The group of women who visited Washington on a frigid January morning say they’re acting as the voice of nearly 14,000 women, including Alexandria's Elizabeth Turley, a former Essure user.
“As soon as it was placed, it changed my life,” Turley told ABC7.
Turley is part of a Facebook group brought together by Essure, an FDA approved permanent birth control device that uses metal coils placed in the fallopian tubes. It’s been on the market since 2002. Fairfax County Ob-Gym Dr. Leonard Rosen has placed close to 1,000 of them at his practice. He says, “The risks are incredibly small and in my practice I haven't seen maybe a handful or less that I've had to go back in. Most people love it.”
But not everyone is happy with the device. Turley is among them, telling the ABC7 I-team, “There's not a single day that you're not in pain or having some kind of illness.”
And she’s not alone. The Seven on your Side I-team found complications in large numbers in an FDA database. The agency lists nearly 1,000 adverse reports related to Essure on its website through the end of October 2013. A search of adverse reports turns up at least 500 more since then. The complaints range from pain to hemorrhaging, movement of the device and worse. The seven women we followed through DC all indicated they’d had hysterectomies as part of getting the coils removed.
But no matter the complications they claim, Essure patients can’t sue. Washington, DC-based attorney Seth Price explains it’s because of something called an FDA exemption.
“You get hurt, you're kind of powerless,” Price said.
The exemption is part of the pre-market approval process for devices entering the market. Price says, “The idea here is that if companies comply with certain facets, that will allow products to come to market and they have a safe harbor. So if they do certain things and comply with FDA requirements then they would cannot be sued for economic damages.”
But a Philadelphia law firm is trying.
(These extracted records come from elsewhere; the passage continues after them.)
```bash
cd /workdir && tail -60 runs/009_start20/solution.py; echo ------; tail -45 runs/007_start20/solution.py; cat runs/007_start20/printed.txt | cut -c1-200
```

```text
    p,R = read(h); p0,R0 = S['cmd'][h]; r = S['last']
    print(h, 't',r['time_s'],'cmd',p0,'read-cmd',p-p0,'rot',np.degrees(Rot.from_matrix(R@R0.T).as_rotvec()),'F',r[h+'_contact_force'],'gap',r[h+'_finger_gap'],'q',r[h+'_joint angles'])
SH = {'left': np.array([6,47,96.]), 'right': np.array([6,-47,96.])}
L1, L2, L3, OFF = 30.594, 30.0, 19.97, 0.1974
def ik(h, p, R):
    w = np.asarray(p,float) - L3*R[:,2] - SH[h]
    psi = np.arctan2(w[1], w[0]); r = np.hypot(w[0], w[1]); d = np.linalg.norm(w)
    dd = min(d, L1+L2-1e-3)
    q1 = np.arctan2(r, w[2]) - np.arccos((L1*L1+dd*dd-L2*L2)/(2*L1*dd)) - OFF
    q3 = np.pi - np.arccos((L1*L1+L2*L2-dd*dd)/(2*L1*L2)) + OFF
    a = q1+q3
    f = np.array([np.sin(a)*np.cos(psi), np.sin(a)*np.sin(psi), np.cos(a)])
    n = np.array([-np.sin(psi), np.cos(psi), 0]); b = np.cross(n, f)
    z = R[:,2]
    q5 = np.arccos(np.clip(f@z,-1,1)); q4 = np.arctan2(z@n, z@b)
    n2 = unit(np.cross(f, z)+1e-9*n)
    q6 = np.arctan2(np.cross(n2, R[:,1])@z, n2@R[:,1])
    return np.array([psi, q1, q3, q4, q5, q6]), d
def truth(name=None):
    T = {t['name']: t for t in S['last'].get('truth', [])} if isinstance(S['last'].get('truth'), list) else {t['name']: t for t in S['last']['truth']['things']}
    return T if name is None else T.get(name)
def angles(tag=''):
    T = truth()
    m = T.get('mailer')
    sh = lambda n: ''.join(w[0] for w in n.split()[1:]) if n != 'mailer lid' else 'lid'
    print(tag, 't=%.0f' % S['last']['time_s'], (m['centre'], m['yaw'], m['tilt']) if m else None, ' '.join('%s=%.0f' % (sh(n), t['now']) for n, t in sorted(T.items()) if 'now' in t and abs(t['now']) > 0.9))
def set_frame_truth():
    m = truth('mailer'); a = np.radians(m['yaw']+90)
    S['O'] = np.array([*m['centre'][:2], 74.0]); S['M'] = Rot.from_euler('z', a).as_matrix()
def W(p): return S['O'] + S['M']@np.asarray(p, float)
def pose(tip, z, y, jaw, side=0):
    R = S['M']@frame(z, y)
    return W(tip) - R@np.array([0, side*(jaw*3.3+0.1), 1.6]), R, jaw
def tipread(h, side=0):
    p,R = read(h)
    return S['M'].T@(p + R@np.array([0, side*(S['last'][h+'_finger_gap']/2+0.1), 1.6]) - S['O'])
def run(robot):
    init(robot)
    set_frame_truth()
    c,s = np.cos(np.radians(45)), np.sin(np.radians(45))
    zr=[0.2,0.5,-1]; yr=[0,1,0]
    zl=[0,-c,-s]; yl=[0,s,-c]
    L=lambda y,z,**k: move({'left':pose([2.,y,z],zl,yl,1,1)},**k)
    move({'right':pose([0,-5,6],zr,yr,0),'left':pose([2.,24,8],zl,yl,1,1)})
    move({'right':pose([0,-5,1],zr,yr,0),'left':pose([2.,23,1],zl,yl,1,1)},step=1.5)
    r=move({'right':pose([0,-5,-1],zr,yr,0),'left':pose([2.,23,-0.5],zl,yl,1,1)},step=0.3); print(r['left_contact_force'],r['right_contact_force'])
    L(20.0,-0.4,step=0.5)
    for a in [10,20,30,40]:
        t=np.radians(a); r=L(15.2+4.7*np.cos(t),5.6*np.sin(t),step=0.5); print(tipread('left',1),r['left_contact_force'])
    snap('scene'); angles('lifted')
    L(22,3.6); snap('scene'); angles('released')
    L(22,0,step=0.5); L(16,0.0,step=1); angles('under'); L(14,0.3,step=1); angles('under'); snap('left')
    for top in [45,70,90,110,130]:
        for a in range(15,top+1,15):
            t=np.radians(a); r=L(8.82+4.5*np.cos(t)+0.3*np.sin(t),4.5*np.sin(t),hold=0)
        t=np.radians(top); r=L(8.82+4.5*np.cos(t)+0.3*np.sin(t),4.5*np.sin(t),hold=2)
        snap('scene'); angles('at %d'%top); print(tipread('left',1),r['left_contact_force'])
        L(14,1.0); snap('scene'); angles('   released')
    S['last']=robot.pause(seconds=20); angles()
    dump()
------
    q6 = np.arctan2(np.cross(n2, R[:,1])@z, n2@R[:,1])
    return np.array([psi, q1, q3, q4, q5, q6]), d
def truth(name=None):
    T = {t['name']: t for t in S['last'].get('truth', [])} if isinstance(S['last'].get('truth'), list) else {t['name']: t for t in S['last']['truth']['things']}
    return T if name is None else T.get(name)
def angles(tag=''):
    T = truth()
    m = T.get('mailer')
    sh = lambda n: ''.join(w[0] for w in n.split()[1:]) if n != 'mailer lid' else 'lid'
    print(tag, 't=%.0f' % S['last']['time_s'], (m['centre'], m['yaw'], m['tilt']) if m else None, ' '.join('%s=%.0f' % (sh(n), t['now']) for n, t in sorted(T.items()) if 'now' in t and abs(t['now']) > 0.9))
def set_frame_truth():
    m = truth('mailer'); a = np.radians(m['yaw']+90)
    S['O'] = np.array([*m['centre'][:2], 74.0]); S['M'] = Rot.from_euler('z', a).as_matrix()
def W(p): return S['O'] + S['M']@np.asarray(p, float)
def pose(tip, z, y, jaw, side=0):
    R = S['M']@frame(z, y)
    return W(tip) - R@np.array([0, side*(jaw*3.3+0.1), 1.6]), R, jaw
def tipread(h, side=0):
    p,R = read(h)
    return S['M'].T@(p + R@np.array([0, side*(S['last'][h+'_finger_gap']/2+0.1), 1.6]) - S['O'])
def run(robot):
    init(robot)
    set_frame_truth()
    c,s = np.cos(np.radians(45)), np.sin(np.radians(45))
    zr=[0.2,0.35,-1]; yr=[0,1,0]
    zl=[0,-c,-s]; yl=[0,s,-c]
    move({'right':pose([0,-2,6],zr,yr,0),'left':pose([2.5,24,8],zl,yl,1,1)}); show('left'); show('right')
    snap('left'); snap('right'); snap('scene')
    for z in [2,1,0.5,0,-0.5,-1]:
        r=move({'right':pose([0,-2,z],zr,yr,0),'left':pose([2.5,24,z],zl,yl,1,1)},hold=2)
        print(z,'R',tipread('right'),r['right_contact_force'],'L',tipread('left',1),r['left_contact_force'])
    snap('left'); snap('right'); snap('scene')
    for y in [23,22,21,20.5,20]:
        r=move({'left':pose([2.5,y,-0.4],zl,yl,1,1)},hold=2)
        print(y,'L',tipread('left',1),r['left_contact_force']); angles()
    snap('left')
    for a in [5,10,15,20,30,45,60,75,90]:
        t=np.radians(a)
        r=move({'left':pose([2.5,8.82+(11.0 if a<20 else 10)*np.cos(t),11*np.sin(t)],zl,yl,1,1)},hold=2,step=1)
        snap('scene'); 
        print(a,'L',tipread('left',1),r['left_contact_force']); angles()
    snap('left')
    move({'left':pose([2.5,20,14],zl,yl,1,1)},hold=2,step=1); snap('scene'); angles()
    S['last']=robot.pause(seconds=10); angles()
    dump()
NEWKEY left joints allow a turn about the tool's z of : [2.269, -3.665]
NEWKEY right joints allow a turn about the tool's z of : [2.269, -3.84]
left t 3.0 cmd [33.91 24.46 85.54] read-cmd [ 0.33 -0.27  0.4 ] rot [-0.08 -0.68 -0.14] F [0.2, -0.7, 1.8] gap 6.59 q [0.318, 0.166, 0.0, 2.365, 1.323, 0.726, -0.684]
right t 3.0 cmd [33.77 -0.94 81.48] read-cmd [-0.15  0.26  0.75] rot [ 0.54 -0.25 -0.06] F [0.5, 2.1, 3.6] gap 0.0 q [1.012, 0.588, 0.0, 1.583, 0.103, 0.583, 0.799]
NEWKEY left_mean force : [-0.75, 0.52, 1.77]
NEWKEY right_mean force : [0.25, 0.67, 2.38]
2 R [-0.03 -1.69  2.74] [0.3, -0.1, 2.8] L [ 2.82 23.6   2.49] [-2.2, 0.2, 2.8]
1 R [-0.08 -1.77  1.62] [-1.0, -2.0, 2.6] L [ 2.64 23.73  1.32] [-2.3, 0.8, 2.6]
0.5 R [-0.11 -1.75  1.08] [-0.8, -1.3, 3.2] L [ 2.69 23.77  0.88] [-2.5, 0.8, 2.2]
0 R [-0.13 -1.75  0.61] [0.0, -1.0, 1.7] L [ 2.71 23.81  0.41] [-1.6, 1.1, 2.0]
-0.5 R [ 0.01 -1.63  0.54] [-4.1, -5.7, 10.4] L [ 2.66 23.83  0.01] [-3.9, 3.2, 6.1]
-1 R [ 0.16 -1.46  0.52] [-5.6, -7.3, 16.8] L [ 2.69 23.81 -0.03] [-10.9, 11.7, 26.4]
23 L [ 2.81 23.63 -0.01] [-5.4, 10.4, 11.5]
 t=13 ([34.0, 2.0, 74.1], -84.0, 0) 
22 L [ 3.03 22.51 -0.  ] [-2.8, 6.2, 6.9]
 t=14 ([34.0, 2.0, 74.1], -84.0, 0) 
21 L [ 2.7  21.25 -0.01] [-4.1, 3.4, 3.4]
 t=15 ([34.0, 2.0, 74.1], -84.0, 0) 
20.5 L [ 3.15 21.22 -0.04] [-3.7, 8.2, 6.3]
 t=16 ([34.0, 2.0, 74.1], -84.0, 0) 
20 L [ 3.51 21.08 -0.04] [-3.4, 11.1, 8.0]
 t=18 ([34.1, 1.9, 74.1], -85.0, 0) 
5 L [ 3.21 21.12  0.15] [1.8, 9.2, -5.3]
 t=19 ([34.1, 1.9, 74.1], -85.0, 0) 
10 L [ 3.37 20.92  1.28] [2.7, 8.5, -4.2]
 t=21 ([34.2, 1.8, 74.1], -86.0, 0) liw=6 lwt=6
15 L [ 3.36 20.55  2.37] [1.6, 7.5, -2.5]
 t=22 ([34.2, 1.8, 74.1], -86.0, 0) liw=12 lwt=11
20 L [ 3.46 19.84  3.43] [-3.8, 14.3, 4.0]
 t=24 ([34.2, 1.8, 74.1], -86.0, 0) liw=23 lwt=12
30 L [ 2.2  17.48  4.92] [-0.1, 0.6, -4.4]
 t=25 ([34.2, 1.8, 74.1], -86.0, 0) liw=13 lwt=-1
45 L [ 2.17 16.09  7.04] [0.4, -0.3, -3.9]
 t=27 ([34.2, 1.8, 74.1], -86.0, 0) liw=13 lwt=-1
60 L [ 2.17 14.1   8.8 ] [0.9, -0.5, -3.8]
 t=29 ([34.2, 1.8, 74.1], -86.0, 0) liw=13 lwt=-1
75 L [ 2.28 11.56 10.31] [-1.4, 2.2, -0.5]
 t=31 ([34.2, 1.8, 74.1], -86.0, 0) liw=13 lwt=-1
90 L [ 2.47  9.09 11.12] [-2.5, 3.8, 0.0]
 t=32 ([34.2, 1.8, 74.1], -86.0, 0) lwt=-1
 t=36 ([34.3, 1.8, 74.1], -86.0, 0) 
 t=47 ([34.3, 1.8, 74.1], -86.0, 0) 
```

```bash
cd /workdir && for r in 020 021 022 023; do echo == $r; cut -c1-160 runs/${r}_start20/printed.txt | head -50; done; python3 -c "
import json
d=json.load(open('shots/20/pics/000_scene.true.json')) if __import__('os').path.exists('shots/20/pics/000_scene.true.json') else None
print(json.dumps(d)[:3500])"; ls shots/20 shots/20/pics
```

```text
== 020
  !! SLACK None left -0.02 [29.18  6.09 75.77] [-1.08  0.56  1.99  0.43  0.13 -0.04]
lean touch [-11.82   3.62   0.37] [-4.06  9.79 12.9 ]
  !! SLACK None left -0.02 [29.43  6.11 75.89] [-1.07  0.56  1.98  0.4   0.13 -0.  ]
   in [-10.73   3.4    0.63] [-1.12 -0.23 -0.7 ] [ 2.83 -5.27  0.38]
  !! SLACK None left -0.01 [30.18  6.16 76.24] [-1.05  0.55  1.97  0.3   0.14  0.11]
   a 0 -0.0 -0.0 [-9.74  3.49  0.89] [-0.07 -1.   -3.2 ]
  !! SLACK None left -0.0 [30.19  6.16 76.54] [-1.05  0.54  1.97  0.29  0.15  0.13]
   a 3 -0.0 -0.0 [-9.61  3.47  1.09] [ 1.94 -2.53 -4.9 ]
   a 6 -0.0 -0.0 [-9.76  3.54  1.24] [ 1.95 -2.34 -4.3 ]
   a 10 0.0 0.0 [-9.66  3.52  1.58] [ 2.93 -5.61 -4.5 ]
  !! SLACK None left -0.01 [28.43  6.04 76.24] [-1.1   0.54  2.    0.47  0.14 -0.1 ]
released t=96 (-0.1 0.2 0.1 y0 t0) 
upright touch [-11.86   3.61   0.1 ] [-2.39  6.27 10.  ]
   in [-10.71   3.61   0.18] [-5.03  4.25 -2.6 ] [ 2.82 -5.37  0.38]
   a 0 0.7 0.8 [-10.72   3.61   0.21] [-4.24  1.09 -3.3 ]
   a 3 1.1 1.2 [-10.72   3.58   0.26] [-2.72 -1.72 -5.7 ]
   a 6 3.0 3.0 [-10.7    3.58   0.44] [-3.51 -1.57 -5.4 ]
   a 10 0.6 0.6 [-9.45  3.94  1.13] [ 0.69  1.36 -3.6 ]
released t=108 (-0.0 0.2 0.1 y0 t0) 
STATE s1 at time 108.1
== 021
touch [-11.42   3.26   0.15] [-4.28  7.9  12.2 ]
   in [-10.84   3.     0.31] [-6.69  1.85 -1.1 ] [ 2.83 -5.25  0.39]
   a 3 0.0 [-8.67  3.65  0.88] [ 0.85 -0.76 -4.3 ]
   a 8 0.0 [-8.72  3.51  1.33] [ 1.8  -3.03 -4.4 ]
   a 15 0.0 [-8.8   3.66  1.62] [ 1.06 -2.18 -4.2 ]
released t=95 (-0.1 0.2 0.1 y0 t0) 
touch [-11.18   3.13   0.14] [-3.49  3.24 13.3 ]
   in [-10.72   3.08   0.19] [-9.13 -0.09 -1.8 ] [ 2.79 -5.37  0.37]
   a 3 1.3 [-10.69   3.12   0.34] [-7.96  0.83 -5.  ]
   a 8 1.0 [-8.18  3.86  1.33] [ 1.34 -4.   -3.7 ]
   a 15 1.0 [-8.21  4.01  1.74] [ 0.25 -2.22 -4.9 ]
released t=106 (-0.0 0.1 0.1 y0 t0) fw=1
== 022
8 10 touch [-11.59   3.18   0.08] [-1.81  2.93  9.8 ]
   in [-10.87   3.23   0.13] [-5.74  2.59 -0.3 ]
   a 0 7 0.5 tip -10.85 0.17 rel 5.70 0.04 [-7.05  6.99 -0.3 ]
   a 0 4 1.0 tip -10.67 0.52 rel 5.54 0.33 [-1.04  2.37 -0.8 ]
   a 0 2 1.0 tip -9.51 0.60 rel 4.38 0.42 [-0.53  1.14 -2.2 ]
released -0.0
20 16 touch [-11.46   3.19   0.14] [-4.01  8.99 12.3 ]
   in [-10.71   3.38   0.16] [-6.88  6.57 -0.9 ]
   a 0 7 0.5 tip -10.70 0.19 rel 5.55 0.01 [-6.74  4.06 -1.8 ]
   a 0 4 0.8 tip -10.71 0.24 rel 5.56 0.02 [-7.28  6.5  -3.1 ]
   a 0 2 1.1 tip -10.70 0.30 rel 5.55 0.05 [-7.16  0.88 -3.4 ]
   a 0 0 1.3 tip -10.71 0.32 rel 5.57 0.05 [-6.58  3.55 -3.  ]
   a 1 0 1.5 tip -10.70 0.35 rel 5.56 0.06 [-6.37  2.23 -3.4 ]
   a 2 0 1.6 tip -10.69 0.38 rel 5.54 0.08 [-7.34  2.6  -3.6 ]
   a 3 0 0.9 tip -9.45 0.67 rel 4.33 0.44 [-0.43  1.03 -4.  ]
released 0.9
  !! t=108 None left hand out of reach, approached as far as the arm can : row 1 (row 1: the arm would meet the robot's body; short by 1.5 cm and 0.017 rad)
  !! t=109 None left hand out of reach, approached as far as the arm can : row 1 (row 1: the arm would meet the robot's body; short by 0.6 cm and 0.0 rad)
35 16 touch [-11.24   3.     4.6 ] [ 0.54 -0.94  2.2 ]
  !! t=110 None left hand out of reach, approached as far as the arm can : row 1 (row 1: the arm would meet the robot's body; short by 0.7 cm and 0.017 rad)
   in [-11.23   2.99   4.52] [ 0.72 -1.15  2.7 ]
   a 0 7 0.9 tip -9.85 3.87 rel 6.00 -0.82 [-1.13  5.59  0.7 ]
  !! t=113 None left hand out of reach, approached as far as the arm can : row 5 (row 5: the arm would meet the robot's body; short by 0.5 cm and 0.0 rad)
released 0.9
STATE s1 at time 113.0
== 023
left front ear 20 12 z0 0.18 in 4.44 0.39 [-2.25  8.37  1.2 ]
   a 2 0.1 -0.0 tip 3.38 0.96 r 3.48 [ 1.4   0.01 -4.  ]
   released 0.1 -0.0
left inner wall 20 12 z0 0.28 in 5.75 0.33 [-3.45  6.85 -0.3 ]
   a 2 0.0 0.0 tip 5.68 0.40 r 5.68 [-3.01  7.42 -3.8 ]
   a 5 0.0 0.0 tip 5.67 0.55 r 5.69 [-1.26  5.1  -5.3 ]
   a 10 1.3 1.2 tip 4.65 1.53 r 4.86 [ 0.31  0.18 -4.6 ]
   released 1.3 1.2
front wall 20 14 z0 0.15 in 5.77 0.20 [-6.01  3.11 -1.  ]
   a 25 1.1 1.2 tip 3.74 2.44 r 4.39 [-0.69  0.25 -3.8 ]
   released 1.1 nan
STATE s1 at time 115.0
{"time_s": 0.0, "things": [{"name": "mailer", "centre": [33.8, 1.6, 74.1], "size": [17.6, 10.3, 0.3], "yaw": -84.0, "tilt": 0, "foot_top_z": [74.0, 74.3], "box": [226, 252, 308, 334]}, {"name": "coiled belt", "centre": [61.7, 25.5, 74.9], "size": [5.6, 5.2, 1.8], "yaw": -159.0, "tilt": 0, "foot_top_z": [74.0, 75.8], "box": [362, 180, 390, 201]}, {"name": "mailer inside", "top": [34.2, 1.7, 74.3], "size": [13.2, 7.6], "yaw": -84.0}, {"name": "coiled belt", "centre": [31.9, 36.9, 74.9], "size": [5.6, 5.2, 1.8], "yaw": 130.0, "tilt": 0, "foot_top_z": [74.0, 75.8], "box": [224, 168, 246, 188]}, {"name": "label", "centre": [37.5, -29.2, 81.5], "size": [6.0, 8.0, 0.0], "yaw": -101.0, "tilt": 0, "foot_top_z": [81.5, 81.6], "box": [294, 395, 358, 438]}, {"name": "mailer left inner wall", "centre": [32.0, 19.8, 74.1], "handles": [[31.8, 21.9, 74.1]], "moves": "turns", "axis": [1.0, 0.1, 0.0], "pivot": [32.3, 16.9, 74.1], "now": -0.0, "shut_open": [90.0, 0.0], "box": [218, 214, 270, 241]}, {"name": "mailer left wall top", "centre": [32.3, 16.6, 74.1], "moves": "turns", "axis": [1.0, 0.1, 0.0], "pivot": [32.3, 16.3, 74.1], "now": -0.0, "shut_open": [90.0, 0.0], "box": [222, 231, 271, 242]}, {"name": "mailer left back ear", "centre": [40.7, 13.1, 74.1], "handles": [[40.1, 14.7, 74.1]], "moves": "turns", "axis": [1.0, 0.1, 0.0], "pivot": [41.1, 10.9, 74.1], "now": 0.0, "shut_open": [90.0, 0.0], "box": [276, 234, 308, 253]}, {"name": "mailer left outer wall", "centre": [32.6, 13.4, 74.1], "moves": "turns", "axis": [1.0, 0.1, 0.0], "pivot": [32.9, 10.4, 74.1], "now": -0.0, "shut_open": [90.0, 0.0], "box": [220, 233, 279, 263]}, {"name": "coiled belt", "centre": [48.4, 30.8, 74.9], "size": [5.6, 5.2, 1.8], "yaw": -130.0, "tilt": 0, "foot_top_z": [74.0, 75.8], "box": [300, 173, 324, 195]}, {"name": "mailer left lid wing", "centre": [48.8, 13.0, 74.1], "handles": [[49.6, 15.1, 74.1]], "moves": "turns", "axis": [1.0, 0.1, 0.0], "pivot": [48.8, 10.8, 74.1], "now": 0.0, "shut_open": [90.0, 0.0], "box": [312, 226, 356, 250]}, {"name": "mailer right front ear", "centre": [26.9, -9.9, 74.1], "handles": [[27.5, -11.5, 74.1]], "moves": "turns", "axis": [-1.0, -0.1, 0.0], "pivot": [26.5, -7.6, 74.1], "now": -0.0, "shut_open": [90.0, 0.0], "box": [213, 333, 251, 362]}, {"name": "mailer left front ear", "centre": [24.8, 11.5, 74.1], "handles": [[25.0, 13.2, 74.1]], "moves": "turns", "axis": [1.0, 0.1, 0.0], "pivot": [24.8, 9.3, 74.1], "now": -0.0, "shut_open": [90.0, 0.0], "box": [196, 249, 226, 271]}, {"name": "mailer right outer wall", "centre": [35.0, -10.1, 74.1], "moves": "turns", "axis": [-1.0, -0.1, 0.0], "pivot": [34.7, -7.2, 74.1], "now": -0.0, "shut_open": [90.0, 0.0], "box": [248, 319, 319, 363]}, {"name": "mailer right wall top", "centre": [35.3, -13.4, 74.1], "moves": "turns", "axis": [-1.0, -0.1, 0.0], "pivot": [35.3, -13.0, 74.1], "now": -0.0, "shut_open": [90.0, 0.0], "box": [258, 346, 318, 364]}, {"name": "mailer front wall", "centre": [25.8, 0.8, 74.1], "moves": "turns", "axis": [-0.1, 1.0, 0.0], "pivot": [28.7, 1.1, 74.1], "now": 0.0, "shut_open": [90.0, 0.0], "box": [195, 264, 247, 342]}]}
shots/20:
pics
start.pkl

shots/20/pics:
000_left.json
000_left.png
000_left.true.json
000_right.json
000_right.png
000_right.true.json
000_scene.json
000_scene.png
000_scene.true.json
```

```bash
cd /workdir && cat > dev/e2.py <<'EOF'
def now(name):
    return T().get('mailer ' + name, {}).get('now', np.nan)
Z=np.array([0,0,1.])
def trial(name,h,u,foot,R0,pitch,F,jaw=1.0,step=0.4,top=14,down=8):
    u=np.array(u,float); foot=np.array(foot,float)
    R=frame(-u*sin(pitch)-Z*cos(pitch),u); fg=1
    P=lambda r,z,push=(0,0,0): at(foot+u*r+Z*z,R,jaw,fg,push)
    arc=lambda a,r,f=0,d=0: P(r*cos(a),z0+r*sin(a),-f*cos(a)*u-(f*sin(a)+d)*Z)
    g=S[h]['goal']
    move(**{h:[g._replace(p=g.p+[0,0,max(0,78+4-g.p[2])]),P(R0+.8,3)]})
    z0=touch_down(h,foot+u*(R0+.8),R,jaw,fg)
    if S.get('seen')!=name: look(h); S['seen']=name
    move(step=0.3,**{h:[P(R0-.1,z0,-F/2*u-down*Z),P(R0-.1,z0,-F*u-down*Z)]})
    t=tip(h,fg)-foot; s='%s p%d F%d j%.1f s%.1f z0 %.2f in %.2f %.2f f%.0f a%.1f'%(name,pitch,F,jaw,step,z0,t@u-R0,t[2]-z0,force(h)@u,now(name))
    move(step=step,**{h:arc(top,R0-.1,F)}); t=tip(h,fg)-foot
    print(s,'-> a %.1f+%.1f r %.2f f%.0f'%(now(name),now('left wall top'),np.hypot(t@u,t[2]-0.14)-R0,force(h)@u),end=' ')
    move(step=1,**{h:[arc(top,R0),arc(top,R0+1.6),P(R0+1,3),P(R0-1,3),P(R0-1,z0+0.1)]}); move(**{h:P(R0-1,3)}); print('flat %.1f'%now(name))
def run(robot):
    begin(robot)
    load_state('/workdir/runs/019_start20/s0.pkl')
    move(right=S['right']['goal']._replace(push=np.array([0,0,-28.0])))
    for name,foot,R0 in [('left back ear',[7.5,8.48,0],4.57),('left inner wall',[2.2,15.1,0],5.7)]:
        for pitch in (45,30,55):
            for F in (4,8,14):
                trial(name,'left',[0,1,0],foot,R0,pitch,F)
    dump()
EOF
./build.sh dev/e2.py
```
It's suing Bayer, which in 2013 bought the company that originally made Essure. It’s a case Price says attorneys across the country are watching.
Some patients, including Ohio’s Kim Hudak, think the device shouldn’t have gotten approval in the first place. In those meetings with congressional staffers, she alleged the answers she gave in Essure’s clinical trials 15 years ago, were changed. That was long before Bayer owned the company that made the device.
“This is huge,” Hudak said, “Because we can present this to the FDA. And we will. It will happen.”
The leaders of the “Essure Problems” Facebook group hoped to make that happen during a meeting with the FDA during their trip to DC. They showed us emails indicating they had spoken with top brass about getting an hour while the group was in town. They even had a potential date on the calendar, but as Dykeman asked if media could attend, the plans were dropped.
“They couldn't make time for us,” Dykeman said.
The Seven on your Side I-team asked Bayer to make time to answer our questions. But after the company cancelled interviews set up in DC and New York, it sent us a video statement, which indicates Essure's side effects are long known and advertised. In the statement, Dr. Edio Zampaglione says, “This fact has been confirmed by the FDA whose review of our five-year safety data for Essure did not demonstrate any new safety problems or any increased incidence of problems already known.”
But when it comes to problems with the device, the women in the Facebook group could talk for days. They’re now looking to Congress to help get the product off the market.
“We can’t stop until somebody that can do something about this listens,” Dykeman said.